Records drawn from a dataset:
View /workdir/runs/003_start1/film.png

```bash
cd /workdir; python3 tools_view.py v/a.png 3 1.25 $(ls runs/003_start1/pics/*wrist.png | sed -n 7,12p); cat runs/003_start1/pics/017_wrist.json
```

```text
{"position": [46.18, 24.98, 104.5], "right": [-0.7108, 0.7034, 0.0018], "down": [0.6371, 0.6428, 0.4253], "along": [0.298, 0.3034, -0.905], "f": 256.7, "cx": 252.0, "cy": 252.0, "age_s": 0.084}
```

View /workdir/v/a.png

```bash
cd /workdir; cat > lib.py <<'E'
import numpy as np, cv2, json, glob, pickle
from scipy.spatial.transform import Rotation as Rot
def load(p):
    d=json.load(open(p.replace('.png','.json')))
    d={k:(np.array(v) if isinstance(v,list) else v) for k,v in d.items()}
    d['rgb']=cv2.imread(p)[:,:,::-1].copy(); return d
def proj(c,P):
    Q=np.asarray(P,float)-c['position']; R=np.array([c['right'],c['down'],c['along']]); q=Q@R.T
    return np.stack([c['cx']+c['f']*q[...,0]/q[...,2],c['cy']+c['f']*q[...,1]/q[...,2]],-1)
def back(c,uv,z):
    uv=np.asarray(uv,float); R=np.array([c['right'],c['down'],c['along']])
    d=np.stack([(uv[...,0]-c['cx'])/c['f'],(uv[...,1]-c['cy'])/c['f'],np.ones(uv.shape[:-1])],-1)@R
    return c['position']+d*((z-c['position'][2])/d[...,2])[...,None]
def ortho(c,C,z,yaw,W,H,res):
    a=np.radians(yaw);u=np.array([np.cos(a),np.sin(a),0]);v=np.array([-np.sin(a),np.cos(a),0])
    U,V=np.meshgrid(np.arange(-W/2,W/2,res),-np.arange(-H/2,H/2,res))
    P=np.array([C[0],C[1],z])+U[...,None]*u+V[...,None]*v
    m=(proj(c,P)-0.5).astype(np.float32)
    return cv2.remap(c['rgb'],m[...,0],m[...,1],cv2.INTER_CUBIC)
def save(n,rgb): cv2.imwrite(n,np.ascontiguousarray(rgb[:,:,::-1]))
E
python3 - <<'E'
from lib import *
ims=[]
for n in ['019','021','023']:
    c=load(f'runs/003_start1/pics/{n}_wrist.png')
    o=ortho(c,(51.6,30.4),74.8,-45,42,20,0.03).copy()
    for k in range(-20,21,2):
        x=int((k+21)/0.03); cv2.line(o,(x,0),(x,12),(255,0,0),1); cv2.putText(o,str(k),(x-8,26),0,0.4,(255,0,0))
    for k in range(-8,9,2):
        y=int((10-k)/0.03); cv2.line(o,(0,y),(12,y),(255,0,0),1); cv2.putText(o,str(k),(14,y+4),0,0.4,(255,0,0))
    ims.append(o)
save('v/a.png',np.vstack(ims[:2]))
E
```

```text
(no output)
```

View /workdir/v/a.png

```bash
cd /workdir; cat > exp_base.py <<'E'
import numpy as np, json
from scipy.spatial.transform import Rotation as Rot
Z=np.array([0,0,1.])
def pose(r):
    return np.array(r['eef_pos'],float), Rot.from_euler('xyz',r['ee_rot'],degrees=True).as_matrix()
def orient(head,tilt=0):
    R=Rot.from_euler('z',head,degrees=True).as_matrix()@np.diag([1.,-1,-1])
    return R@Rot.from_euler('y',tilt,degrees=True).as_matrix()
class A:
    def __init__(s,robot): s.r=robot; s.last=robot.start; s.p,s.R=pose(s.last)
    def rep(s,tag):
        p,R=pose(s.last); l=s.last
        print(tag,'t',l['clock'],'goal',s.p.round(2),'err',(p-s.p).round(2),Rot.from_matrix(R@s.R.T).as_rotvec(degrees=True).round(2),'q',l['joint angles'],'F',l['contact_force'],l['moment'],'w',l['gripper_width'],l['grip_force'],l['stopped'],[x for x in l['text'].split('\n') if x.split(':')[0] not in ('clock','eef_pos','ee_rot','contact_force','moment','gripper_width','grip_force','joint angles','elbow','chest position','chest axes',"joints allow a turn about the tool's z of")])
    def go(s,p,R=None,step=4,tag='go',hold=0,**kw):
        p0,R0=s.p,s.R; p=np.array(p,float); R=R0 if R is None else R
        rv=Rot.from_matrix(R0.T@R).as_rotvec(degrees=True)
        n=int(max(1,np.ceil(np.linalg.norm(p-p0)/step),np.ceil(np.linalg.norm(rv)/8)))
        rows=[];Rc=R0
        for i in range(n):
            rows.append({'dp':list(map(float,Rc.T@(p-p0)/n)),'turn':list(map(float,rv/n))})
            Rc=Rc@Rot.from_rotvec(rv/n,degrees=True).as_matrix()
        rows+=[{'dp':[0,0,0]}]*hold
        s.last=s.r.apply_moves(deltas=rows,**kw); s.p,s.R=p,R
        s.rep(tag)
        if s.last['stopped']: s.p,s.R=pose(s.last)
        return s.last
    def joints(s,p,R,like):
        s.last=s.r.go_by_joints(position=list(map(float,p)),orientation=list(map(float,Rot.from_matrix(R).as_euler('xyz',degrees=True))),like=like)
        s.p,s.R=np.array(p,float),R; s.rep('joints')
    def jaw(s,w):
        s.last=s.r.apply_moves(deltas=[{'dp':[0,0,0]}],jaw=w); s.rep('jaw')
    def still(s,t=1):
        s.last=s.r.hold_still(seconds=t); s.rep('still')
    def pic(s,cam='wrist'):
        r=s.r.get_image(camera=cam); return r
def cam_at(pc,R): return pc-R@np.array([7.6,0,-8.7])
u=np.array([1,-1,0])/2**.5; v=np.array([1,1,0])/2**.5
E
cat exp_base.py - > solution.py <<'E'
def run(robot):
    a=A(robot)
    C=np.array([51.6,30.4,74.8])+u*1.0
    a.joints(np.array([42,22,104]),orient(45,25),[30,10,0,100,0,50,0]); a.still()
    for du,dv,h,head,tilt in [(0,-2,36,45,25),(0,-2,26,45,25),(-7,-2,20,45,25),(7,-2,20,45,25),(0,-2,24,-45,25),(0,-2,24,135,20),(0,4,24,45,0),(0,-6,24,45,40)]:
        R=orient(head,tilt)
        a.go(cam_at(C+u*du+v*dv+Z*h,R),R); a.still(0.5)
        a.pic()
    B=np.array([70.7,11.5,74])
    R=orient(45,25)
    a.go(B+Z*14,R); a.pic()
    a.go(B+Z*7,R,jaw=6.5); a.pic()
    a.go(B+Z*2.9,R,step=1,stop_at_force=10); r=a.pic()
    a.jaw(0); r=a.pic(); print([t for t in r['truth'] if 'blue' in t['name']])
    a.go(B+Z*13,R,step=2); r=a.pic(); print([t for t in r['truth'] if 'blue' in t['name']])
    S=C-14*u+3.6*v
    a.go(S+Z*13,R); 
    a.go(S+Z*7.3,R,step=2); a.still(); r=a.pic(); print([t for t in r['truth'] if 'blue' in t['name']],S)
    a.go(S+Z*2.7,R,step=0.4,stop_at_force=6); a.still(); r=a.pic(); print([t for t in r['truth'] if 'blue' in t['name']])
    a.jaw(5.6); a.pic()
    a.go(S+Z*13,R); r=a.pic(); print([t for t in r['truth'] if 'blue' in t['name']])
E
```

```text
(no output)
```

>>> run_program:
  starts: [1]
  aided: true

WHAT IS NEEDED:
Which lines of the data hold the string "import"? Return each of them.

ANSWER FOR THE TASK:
import numpy as np, cv2, json, glob, pickle
from scipy.spatial.transform import Rotation as Rot
from lib import *
import numpy as np, json
from scipy.spatial.transform import Rotation as Rot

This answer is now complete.